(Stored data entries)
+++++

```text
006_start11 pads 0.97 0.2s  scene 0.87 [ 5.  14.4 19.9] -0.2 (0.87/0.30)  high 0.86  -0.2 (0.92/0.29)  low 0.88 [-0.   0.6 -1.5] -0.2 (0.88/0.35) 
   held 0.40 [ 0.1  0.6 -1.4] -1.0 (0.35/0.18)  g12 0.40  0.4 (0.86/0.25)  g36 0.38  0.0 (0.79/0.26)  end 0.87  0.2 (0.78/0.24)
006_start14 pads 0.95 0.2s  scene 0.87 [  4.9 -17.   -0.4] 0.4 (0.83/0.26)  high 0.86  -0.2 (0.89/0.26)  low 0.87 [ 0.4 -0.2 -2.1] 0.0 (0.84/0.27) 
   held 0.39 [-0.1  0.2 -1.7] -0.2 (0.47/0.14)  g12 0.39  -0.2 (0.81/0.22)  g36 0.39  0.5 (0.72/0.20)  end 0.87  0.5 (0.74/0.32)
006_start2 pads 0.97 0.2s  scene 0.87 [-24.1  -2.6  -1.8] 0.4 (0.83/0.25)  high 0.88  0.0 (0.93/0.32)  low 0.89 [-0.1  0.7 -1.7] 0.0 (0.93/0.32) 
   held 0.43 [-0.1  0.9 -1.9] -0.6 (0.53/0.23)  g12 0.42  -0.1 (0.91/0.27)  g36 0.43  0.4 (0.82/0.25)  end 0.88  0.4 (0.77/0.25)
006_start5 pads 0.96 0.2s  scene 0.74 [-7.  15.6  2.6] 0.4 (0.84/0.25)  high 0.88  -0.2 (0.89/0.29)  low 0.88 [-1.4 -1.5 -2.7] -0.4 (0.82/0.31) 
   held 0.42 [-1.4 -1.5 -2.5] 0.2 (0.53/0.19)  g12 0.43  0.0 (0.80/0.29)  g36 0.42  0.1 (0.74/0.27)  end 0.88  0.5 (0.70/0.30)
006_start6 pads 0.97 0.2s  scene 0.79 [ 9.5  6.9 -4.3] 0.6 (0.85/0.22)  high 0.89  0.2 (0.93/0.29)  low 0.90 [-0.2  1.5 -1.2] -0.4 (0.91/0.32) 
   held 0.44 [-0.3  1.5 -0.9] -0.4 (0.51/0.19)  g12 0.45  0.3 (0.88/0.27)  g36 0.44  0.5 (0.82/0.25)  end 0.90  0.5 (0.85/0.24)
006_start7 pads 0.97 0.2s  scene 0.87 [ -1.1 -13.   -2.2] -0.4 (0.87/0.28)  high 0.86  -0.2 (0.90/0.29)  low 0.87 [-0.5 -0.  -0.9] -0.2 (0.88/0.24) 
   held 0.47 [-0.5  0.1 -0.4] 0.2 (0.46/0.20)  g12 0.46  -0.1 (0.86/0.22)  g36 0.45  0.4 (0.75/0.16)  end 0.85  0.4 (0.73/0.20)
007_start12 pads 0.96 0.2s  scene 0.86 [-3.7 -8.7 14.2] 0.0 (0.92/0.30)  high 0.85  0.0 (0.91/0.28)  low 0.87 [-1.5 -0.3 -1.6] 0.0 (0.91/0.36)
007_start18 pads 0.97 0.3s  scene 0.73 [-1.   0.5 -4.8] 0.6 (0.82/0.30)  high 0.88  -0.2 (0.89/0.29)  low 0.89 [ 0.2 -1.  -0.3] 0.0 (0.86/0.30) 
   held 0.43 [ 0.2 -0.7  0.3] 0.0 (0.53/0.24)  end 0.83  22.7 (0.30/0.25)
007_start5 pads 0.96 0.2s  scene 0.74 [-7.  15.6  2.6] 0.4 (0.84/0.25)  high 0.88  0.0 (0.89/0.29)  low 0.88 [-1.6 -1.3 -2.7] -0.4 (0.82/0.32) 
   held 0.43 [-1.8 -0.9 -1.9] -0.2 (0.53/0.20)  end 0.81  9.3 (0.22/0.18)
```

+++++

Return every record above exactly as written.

```text
006_start11 pads 0.97 0.2s  scene 0.87 [ 5.  14.4 19.9] -0.2 (0.87/0.30)  high 0.86  -0.2 (0.92/0.29)  low 0.88 [-0.   0.6 -1.5] -0.2 (0.88/0.35) 
   held 0.40 [ 0.1  0.6 -1.4] -1.0 (0.35/0.18)  g12 0.40  0.4 (0.86/0.25)  g36 0.38  0.0 (0.79/0.26)  end 0.87  0.2 (0.78/0.24)
006_start14 pads 0.95 0.2s  scene 0.87 [  4.9 -17.   -0.4] 0.4 (0.83/0.26)  high 0.86  -0.2 (0.89/0.26)  low 0.87 [ 0.4 -0.2 -2.1] 0.0 (0.84/0.27) 
   held 0.39 [-0.1  0.2 -1.7] -0.2 (0.47/0.14)  g12 0.39  -0.2 (0.81/0.22)  g36 0.39  0.5 (0.72/0.20)  end 0.87  0.5 (0.74/0.32)
006_start2 pads 0.97 0.2s  scene 0.87 [-24.1  -2.6  -1.8] 0.4 (0.83/0.25)  high 0.88  0.0 (0.93/0.32)  low 0.89 [-0.1  0.7 -1.7] 0.0 (0.93/0.32) 
   held 0.43 [-0.1  0.9 -1.9] -0.6 (0.53/0.23)  g12 0.42  -0.1 (0.91/0.27)  g36 0.43  0.4 (0.82/0.25)  end 0.88  0.4 (0.77/0.25)
006_start5 pads 0.96 0.2s  scene 0.74 [-7.  15.6  2.6] 0.4 (0.84/0.25)  high 0.88  -0.2 (0.89/0.29)  low 0.88 [-1.4 -1.5 -2.7] -0.4 (0.82/0.31) 
   held 0.42 [-1.4 -1.5 -2.5] 0.2 (0.53/0.19)  g12 0.43  0.0 (0.80/0.29)  g36 0.42  0.1 (0.74/0.27)  end 0.88  0.5 (0.70/0.30)
006_start6 pads 0.97 0.2s  scene 0.79 [ 9.5  6.9 -4.3] 0.6 (0.85/0.22)  high 0.89  0.2 (0.93/0.29)  low 0.90 [-0.2  1.5 -1.2] -0.4 (0.91/0.32) 
   held 0.44 [-0.3  1.5 -0.9] -0.4 (0.51/0.19)  g12 0.45  0.3 (0.88/0.27)  g36 0.44  0.5 (0.82/0.25)  end 0.90  0.5 (0.85/0.24)
006_start7 pads 0.97 0.2s  scene 0.87 [ -1.1 -13.   -2.2] -0.4 (0.87/0.28)  high 0.86  -0.2 (0.90/0.29)  low 0.87 [-0.5 -0.  -0.9] -0.2 (0.88/0.24) 
   held 0.47 [-0.5  0.1 -0.4] 0.2 (0.46/0.20)  g12 0.46  -0.1 (0.86/0.22)  g36 0.45  0.4 (0.75/0.16)  end 0.85  0.4 (0.73/0.20)
007_start12 pads 0.96 0.2s  scene 0.86 [-3.7 -8.7 14.2] 0.0 (0.92/0.30)  high 0.85  0.0 (0.91/0.28)  low 0.87 [-1.5 -0.3 -1.6] 0.0 (0.91/0.36)
007_start18 pads 0.97 0.3s  scene 0.73 [-1.   0.5 -4.8] 0.6 (0.82/0.30)  high 0.88  -0.2 (0.89/0.29)  low 0.89 [ 0.2 -1.  -0.3] 0.0 (0.86/0.30) 
   held 0.43 [ 0.2 -0.7  0.3] 0.0 (0.53/0.24)  end 0.83  22.7 (0.30/0.25)
007_start5 pads 0.96 0.2s  scene 0.74 [-7.  15.6  2.6] 0.4 (0.84/0.25)  high 0.88  0.0 (0.89/0.29)  low 0.88 [-1.6 -1.3 -2.7] -0.4 (0.82/0.32) 
   held 0.43 [-1.8 -0.9 -1.9] -0.2 (0.53/0.20)  end 0.81  9.3 (0.22/0.18)
```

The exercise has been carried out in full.